The document continues: “With a 20 percent tax rate on valet parking, each unreported transaction costs the city a significant amount of tax revenue. Furthermore, the valet parking fee includes a tax paid by the consumer with the understanding that it will be used to fund essential city services and operations. When a collected tax is not remitted, it’s a breach of public trust. The city is seeking to narrow this gap.”

Until July 1, valet operators had to pay their monthly tax liability by the 15th day of the following month and file a tax return annually.

Now, those same valet operators must file a tax return every month. But since the city does not offer “a technological solution,” licensed valet operators must remit taxes manually and provide operational data when the city asks.

“Enforcement activity involving the valet parking industry generally yields significant findings for several reasons, including a lack of sophisticated data tracking, inadequate internal controls and intentional under-reporting,” the document states.

“Additionally, due to a lack of real time data tracking, consumer and operator protections — such as ensuring valet operators are licensed, the ability to track cars and valet parking service, including at the parked locations — as well as overall security and safety are weakened.”

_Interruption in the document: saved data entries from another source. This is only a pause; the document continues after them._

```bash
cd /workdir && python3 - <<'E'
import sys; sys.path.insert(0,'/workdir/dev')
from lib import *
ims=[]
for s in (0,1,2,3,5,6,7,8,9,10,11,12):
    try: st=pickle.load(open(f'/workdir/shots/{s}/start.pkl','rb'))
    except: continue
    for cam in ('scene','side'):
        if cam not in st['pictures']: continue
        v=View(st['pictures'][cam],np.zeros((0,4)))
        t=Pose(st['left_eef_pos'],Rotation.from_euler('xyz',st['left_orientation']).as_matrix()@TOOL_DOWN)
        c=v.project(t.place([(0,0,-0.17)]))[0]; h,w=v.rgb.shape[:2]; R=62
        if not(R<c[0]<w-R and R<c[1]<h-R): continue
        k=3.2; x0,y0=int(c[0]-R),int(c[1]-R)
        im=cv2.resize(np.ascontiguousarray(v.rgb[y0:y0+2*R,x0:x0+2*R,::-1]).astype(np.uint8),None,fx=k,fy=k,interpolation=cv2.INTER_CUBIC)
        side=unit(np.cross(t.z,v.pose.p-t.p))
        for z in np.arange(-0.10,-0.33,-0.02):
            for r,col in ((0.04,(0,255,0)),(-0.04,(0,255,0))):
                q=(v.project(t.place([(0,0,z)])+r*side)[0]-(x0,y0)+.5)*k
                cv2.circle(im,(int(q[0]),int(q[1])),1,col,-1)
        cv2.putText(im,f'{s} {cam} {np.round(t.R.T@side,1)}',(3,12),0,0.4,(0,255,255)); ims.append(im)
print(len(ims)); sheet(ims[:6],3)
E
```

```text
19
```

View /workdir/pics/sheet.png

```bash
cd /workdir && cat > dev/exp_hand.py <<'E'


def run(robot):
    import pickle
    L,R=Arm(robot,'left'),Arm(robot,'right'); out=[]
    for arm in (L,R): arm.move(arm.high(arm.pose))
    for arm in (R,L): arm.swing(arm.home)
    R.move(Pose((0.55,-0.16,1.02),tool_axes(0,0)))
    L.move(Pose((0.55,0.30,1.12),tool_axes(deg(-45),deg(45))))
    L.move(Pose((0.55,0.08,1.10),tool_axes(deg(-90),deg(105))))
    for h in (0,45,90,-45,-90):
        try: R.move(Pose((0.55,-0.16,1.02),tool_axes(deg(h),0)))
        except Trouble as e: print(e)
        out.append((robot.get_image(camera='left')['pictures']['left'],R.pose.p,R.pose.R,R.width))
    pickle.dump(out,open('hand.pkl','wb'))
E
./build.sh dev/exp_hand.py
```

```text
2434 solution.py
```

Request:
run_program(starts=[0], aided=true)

A “robust” technological solution has the potential to solve all those problems and more, minimizing chronic abuses and enhancing protections for consumers, the city contends.

It will “enable licensed valet operators to electronically track and inventory vehicles in their possession, provide consumers with proof of services as well as collect valet payments and remit taxes in real-time,” the RFI states.

“Such ideas will enable the city to increase tax receipts, increase compliance with operational requirements, generate robust data to facilitate the audit process as well as increase consumer protections.”

The high-tech solution the city seeks is expected to include: real-time reporting and tax remittance; license information and location tracking; date and time vehicles are dropped off and picked up; location and number of vehicles in possession of a valet operator at any given time and the date, time and duration of vehicle possession.

Other options include license plate recognition technology “as part of a ticket-less solution, if feasible.” That information would be linked to the city’s parking ticket database “to determine who was in possession of a vehicle when tickets are issued.”

Two years ago, valet parkers were still thumbing their noses at city regulation despite countless efforts over the years to rein in chronic abuses.

At the time, an eye-popping two-thirds of 388 valet operators investigated by the city were not in compliance with off-street parking mandates and other regulations; that triggered $300,000 in fines, 2,500 administrative notices of violation and 73 “removal orders to cease and desist.”

In May 2017, the City Council tried again to tighten the regulatory rein on valet parkers and make it tougher for SpotHero and other parking aggregators to avoid the city’s parking tax.

Downtown Ald. Brendan Reilly (42nd) championed both ordinances, for good reason. His downtown and River North ward is an entertainment and dining mecca plagued by parking, traffic and congestion problems.